The department continued to promote a culture of positive engagement with risk through the application of the DFAT Guide to Better Risk Management. The guide articulates the principles that govern risk management, explains roles and responsibilities and provides step-by-step instructions on how to assess and manage risk. It encourages officers to engage with risk in a positive and transparent way to facilitate innovation and improve policy development and service delivery.

All divisions, posts and state and territory offices maintain risk registers and record key risks in their individual business plans. Risk registers were reviewed by the executive as part of the Division/Post Business Review process. We also used the risk registers to generate a Critical Risk List for consideration by the Audit and Risk Committee and the executive.


Embedding innovation in the department

DFAT’s portfolio ministers have challenged the department to become one of the Australian Government’s most innovative departments—developing fresh policy options, forging new approaches to addressing longstanding challenges, and rethinking its corporate processes.

The Secretary and executive have led this impetus, providing firm support to the delivery of action under the department’s inaugural Innovation Strategy.

The commitment to embedding innovation into the department’s culture is exemplified through new initiatives emerging across the department. They include open calls for new ideas from our staff to contribute to the direction of the department’s work, testing digital platforms and cloud-based solutions to facilitate greater communication and collaboration, and developing new partnerships across our work with external partners who bring fresh perspectives that challenge long-held assumptions.

Cumulatively, these initiatives are changing how we deliver on our priorities in foreign affairs, trade and investment, development and client services as evidenced by the Passport Redevelopment Program, FTA Portal, Business Partnerships Platform, Red Tape Review, reDESIGN, and the use of global challenges which tap into the internal creative pool or the global innovation community.

The innovationXchange, in collaboration with divisions across the department, is leading the implementation of DFAT’s Innovation Strategy and support to the Innovation Strategy Group.


Business continuity planning

The department continued to strengthen its business continuity planning to ensure the availability of essential business services during and after a major disruption to key organisational capabilities. In December 2015, the department held a desktop exercise to test and validate its Business Continuity Plan (BCP).
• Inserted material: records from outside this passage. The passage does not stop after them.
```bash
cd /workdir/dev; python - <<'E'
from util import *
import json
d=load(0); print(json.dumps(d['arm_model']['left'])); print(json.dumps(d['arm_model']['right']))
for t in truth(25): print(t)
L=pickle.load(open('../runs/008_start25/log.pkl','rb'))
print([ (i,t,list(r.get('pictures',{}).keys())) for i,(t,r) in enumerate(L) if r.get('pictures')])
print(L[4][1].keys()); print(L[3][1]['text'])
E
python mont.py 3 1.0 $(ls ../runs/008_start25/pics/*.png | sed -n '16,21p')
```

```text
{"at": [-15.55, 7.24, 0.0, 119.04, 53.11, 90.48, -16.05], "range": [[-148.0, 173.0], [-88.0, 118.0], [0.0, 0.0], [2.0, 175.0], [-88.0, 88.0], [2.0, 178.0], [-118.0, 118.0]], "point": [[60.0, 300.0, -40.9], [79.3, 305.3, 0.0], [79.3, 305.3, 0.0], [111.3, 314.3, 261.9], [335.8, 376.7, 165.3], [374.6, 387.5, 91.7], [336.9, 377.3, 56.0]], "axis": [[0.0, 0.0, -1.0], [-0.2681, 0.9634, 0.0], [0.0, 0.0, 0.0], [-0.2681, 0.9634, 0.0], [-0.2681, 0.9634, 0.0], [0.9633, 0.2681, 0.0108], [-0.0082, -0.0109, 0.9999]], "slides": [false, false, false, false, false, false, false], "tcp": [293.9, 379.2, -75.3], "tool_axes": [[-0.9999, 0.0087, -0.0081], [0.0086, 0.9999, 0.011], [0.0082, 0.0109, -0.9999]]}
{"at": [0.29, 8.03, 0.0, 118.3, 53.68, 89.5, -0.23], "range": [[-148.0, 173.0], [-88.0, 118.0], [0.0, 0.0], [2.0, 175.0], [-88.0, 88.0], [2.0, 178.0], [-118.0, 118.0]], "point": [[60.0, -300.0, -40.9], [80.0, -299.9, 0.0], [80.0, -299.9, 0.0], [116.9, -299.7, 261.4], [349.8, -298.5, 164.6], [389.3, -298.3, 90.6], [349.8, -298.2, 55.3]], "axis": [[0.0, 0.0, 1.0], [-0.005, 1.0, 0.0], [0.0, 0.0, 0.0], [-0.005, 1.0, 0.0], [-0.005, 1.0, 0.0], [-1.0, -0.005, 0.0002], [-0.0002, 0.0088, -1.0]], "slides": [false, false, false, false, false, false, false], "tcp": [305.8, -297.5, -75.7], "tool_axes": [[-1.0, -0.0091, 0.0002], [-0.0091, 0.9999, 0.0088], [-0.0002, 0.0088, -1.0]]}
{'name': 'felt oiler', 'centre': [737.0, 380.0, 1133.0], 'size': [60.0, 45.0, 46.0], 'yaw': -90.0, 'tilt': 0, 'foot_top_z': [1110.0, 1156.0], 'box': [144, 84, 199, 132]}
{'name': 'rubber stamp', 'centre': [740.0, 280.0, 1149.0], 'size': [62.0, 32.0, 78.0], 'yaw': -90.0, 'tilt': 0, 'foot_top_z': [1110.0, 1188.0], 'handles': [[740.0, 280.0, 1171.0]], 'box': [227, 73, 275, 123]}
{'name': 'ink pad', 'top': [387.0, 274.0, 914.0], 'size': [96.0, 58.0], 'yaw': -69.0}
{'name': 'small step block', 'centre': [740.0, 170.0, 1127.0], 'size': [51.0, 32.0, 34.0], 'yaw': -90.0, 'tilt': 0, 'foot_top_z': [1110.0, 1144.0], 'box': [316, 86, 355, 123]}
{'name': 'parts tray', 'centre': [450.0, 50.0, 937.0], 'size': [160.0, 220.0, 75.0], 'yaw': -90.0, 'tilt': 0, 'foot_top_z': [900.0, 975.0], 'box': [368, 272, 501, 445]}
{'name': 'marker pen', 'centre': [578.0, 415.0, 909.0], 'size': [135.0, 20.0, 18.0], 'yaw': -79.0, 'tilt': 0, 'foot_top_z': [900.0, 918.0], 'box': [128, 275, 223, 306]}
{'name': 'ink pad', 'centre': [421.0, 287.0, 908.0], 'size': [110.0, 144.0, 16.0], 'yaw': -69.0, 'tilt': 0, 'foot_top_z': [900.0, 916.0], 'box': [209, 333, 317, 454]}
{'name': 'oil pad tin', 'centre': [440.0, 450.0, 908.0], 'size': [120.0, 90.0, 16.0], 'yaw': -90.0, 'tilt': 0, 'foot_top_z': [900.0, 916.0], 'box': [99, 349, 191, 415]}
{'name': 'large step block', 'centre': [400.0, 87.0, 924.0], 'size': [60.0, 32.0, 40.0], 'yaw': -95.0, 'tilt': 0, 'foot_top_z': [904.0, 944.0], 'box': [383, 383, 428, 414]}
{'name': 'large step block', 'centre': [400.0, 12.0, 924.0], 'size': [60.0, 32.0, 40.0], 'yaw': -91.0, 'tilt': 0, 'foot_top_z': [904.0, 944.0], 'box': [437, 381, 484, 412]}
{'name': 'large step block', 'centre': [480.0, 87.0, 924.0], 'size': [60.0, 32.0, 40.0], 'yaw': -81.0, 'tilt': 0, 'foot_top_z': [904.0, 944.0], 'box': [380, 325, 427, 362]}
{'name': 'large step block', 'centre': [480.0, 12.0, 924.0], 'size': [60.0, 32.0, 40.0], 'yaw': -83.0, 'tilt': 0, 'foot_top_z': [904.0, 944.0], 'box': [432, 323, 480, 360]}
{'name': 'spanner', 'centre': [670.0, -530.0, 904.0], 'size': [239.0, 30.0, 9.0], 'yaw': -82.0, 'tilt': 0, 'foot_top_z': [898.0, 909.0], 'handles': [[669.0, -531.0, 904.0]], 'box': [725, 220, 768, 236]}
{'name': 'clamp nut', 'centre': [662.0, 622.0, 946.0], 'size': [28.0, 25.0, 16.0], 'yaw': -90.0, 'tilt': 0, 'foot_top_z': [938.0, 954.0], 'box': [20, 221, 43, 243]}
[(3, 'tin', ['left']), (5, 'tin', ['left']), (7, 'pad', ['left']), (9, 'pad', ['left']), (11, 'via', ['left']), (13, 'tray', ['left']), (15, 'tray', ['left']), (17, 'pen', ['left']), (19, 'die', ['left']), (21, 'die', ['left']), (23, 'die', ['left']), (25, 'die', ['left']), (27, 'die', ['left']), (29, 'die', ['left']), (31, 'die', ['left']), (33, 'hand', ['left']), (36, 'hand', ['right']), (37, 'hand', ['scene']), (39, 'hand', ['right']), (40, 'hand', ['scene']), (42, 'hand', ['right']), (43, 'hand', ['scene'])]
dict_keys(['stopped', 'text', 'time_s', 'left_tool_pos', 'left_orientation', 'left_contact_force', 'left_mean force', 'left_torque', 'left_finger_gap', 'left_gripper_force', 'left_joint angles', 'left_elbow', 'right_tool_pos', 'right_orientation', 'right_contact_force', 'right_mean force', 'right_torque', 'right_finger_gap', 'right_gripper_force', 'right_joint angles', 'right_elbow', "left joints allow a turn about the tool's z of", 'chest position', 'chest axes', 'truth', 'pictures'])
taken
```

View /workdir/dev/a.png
The exercise concentrated on the first 24–48 hours of a major business disruption and tested after-hours emergency management, the maintenance of core functions, and the restoration of business-as-usual services. The exercise confirmed that the BCP enables effective management of a major disruption to Canberra-based operations.

In 2016, the department used the lessons learned from the exercise to further strengthen its BCP. The department will hold annual business continuity exercises to re-validate and continually improve business continuity planning.

As part of the department’s business continuity framework, all posts and state and territory offices maintain individual business continuity plans, which are exercised and reviewed at least annually to ensure their effectiveness and currency.


Internal audit

The department’s Internal Audit Branch, under the direction of the Chief Auditor, focuses on improving the quality, accountability, efficiency and effectiveness of the functions and processes used to develop and implement foreign, trade and investment, and development policy.

The internal audit program is designed to provide assurance that critical policies and procedures are complied with and identify areas for improvement in administrative and program functions and processes. The program is delivered using a combination of internal resources and external providers.